Friday, April 24, 2015

The art of the non-denial denial

Nobody ever did it better than a man named Clinton;
I don't think you will be able to find a single instance where I changed my position due solely to a donation.
That was supposedly an answer to a question about whether or not he did change positions because of campaign contributions. And it's not a lost art, at all. Not now that another Clinton is running for President;
Brian Fallon, a spokesperson for the Clinton campaign, tells the [NY] Times the suggestions of impropriety were "baseless".
There is not a shred of evidence "supporting the theory that Hillary Clinton ever took action as secretary of state to support the interests of donors to the Clinton Foundation", he adds.
Which is in response to stories breaking in the New York Times and Washington Post supporting the theory that she very well might have. As the BBC piece explained;
In the Times Jo Becker and Mike McIntire write about a Russian energy conglomerate's purchase of a Canadian company with uranium mining interests in the US and Kazakhstan. It's a detailed, 4,000-word investigation with a lot of moving parts, but the gist is clear.

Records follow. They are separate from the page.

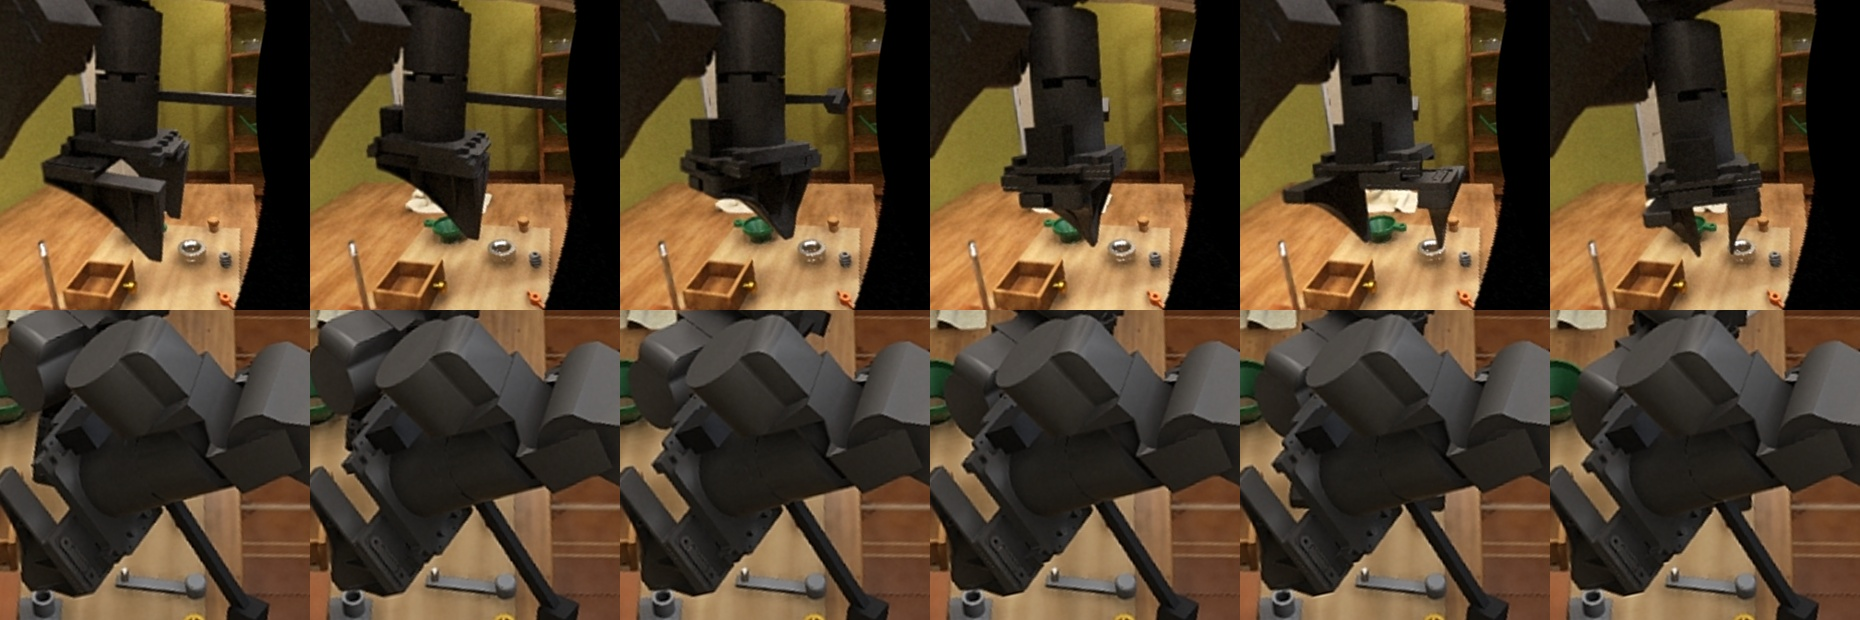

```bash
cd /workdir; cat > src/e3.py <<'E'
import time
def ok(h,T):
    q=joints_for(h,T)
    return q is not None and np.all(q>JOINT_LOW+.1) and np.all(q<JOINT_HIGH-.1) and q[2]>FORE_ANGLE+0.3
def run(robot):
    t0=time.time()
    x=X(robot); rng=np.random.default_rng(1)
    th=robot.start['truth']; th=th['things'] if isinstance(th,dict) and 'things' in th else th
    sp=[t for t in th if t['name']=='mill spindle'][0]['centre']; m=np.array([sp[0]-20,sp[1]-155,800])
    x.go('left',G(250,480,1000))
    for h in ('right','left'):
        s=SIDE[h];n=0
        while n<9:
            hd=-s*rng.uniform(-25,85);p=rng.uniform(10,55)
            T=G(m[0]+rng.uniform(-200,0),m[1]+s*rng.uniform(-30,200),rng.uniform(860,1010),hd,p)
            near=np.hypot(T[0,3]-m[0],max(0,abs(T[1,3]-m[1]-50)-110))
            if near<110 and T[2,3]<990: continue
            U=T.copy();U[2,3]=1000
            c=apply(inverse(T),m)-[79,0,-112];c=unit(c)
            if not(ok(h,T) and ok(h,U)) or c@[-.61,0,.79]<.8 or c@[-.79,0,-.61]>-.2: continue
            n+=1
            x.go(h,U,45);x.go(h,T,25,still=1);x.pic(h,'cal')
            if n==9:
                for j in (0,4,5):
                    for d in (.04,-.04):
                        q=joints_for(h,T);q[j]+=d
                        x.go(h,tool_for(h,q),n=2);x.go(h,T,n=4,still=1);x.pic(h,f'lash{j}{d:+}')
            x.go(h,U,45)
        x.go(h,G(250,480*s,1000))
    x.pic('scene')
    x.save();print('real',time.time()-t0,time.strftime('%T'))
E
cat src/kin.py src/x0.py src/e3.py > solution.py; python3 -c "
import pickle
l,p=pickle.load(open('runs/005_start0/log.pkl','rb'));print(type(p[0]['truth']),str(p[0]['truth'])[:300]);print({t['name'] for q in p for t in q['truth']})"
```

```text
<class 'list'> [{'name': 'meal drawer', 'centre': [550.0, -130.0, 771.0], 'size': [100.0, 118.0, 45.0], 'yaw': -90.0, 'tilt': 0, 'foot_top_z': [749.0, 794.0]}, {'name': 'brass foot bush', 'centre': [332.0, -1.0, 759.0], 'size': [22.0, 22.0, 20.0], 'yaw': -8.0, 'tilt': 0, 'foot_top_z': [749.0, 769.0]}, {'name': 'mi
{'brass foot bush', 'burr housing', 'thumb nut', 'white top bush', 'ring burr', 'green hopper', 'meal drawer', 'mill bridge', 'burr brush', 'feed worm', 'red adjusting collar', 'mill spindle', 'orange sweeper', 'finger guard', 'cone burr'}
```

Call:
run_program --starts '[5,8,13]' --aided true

The chairman of the Canadian company that profited from the sale, Ian Telfer, donated millions of dollars to the foundation - most of which was not reported publicly. The founder of the company, Frank Giustra, also donated $31m (£20.5m) to the foundation and flew former President Bill Clinton to Kazakhstan in 2005, at a time when the nation was considering whether to grant uranium mining rights to Canadian company.
Can we count those shreds? Or these;
In 2010, at roughly the same time, the Russian company, Rosatom, was attempting to purchase the Canadian company, President Clinton travelled to Moscow and was paid $500,000 by a bank affiliated with Rosatom.
The US government, including the Department of State then headed by Democratic presidential candidate Hillary Clinton, had to approve the Russian purchase, as it involved acquiring strategic mineral rights on US soil. It did.
So where are the feminists to insist that the Caesarina's husband must be above suspicion.